It was a scene* to make anybody stop and watch. Broad daylight in North Philadelphia. April 29, 2008—a Tuesday. The corner of 25th Street and Thompson, about seven blocks north of the Philadelphia Museum of Art and the steps Rocky climbed. A block of brick row houses, a church with a rubbed-out sign, a Hispanic grocery, a vacant lot. In one sense, the presence of a future Hall of Famer at this seedy vortex of the city—Harrison, eight-time Pro Bowl wide receiver with the Indianapolis Colts, then at the tail end of a thirteen-season career and a $67 million contract—was incongruous. Especially given that Harrison, who is usually described as "quiet" and "humble," was noisily stomping the fat man in the face and gut.
To Nixon, the fat man looked semi-conscious.

After several minutes, Harrison and McCray walked away. The fat man slowly picked himself up. Shouting epithets, he staggered to his car. Nixon watched as Marvin Harrison got into his own car, parked to the west of the fat man's. The fat man put his car into reverse. Thompson Street is one-way going east. The fat man backed up the wrong way until he was smack in front of Chuckie's Garage, a car wash Harrison owns. The fat man was now blocking Harrison, who was trying to drive away.
Nixon saw Harrison get out of his car and exchange words with the fat man. He couldn't hear the words, but he could see the gestures of threat and counterthreat. The fat man stayed in his car. He called somebody on his cell. Harrison got back into his car and called somebody on his cell. After a minute or two, Harrison got out of his car for the second time.
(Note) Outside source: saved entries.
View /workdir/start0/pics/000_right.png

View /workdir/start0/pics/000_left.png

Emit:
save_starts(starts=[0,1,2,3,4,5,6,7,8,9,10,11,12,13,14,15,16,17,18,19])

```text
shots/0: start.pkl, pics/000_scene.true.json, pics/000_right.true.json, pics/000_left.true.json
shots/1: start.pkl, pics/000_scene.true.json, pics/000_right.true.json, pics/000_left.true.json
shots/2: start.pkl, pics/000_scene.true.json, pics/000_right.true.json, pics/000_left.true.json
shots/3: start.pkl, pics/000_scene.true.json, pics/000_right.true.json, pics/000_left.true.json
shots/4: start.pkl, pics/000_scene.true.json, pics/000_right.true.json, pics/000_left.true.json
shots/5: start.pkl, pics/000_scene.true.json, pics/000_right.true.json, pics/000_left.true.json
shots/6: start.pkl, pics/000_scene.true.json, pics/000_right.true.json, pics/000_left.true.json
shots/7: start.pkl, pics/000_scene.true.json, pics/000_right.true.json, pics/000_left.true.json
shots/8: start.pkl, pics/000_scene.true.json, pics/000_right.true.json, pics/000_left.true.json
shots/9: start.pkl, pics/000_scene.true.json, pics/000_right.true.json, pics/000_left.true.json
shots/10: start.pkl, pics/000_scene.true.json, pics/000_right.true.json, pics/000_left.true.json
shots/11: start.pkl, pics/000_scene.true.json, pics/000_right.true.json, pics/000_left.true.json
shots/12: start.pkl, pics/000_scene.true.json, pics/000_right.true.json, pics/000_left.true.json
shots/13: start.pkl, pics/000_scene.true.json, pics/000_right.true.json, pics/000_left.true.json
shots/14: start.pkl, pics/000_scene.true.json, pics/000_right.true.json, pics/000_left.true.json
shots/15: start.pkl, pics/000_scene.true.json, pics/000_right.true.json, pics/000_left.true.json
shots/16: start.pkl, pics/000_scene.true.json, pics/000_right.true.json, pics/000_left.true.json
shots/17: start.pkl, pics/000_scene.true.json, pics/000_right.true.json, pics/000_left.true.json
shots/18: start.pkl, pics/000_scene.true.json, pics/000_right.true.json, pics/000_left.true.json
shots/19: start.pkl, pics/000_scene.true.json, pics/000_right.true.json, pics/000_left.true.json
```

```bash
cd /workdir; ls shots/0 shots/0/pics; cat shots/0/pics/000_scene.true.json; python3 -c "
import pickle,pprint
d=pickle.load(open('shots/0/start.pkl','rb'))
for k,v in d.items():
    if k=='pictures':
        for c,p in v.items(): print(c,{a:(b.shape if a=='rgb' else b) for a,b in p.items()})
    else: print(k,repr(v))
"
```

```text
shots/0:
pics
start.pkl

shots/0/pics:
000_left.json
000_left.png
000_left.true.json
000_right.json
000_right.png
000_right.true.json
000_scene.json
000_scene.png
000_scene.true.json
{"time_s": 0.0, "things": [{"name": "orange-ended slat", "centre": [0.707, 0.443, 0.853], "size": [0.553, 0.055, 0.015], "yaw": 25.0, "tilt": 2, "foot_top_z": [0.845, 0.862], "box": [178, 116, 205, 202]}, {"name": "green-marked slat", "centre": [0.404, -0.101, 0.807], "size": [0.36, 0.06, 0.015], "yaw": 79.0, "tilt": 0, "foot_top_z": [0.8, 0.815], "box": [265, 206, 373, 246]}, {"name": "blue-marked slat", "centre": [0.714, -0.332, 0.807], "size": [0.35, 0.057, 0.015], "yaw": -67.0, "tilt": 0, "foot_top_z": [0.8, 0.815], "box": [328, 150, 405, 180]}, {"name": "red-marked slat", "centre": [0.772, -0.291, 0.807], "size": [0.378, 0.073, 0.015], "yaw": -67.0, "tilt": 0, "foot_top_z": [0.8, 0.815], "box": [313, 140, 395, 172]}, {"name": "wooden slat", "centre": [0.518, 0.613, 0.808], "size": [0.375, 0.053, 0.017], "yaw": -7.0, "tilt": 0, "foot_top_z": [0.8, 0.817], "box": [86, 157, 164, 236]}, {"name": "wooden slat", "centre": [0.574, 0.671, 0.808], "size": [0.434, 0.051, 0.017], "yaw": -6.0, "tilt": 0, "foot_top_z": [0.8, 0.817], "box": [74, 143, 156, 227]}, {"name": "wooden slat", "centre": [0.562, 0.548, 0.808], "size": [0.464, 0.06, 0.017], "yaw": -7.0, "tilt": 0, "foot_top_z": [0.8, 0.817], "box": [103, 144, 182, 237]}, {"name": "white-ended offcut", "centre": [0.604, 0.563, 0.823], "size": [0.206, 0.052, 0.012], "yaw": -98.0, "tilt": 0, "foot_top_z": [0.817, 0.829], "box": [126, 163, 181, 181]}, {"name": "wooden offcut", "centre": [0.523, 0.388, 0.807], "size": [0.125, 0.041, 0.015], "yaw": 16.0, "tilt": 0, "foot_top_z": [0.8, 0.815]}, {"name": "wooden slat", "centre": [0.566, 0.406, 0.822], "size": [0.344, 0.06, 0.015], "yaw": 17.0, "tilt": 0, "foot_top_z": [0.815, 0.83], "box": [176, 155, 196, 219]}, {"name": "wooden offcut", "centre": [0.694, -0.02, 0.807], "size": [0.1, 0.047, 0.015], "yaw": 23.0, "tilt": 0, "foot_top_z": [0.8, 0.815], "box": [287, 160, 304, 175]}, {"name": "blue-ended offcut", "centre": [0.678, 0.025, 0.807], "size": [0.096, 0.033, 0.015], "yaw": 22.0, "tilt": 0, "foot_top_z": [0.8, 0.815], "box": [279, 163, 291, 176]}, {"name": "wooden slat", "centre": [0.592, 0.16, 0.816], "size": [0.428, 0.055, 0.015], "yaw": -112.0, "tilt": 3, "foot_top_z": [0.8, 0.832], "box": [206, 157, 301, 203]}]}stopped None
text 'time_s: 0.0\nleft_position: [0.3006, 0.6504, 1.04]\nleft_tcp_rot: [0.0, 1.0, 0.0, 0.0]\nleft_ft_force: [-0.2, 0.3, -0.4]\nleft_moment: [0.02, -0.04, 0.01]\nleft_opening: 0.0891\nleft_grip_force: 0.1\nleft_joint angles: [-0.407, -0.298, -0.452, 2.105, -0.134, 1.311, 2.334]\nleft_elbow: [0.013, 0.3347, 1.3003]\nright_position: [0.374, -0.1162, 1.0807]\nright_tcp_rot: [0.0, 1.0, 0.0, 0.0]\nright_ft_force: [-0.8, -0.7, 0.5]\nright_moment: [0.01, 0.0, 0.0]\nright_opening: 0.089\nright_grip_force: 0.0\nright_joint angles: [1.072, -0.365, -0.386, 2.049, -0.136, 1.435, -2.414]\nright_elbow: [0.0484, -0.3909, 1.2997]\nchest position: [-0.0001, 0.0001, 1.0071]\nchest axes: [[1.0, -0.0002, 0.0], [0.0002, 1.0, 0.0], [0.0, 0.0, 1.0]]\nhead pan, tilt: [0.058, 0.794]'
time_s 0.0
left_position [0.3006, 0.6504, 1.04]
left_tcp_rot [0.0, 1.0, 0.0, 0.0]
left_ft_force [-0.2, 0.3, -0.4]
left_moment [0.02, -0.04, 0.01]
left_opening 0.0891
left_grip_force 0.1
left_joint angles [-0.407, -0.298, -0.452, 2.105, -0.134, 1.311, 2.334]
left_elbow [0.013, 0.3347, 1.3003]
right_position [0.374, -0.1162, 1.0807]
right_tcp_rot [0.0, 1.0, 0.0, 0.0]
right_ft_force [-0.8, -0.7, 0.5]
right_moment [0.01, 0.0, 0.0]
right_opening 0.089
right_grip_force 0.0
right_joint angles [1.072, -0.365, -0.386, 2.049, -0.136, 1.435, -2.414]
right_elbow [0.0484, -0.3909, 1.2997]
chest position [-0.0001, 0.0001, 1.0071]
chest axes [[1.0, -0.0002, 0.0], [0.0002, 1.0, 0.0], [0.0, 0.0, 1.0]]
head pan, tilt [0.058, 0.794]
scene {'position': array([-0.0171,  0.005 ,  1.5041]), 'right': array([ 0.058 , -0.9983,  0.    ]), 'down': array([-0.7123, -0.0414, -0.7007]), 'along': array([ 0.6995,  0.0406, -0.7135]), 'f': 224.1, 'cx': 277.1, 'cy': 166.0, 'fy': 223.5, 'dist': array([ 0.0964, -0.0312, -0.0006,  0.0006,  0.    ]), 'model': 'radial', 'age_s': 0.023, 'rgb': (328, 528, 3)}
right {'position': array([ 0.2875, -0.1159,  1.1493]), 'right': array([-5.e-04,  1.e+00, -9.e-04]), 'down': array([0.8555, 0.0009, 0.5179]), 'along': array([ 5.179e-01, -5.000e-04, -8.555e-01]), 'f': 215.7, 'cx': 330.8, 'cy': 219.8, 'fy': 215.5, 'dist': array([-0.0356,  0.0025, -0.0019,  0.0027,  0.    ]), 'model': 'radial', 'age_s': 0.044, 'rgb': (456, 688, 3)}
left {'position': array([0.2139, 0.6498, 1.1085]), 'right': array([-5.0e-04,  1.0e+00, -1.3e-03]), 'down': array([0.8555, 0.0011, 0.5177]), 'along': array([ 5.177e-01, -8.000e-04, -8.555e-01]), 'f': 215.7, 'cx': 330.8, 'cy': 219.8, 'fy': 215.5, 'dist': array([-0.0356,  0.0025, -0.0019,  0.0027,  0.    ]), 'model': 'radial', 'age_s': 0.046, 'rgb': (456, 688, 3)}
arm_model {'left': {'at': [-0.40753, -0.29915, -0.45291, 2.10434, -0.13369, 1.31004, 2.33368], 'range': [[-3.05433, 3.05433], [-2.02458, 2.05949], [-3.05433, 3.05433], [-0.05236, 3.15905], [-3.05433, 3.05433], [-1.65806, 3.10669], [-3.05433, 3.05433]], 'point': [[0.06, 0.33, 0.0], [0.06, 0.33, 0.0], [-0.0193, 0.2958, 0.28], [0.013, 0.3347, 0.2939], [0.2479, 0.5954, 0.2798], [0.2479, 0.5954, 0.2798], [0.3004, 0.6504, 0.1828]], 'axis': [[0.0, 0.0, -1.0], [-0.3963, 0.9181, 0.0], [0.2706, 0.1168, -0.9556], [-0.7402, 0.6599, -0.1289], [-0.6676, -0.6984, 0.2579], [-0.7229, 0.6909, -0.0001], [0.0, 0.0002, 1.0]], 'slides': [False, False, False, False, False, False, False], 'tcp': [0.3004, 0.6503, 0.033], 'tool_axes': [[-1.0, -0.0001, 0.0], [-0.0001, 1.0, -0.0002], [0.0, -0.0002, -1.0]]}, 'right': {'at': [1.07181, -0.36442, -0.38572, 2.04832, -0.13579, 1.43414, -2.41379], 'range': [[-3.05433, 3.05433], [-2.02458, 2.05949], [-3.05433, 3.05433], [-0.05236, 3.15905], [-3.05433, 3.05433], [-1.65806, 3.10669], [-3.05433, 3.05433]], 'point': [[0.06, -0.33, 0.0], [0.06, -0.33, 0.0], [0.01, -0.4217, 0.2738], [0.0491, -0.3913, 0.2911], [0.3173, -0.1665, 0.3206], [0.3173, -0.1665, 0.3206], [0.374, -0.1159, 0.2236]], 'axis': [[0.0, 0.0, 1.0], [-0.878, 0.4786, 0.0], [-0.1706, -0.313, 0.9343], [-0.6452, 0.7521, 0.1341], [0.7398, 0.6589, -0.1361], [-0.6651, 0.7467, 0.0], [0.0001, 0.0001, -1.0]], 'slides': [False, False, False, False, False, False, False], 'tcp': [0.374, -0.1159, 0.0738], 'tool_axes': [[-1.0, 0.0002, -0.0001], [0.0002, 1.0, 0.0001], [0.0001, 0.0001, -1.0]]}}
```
Marvin Harrison is six feet tall and 185 pounds. He has a neatly trimmed mustache and the body-fat content of an Olympic swimmer. He became the dominant wide receiver of his era not by outleaping or outwrestling defenders but by exploiting an almost supernatural talent for getting open: for feints, fakes, jukes, dodges, bluffs, stutter steps, sudden bursts of sick speed. But at this moment, Nixon says, Marvin Harrison did not run. He stood on the sidewalk and calmly raised his wiry arms. In each hand, Nixon clearly saw, was a gun.
Nixon froze.
Nixon heard the fat man scream at Harrison. "YOU AIN'T GONNA SHOOT. YOU AIN'T GONNA SHOOT. DO WHAT YOU GOTTA DO."
Nixon was across the street and thirty yards away when Harrison started shooting. Pop pop pop pop pop pop—a great staccato gust of bullets. Steadily, Nixon says, Harrison unloaded both guns into the fat man's car, stippling the red Toyota Tundra with bullet holes as the fat man ducked in his seat. Eventually, the fat man sat up and sped off, heading straight toward Nixon's position as Harrison darted into the street and continued to shoot.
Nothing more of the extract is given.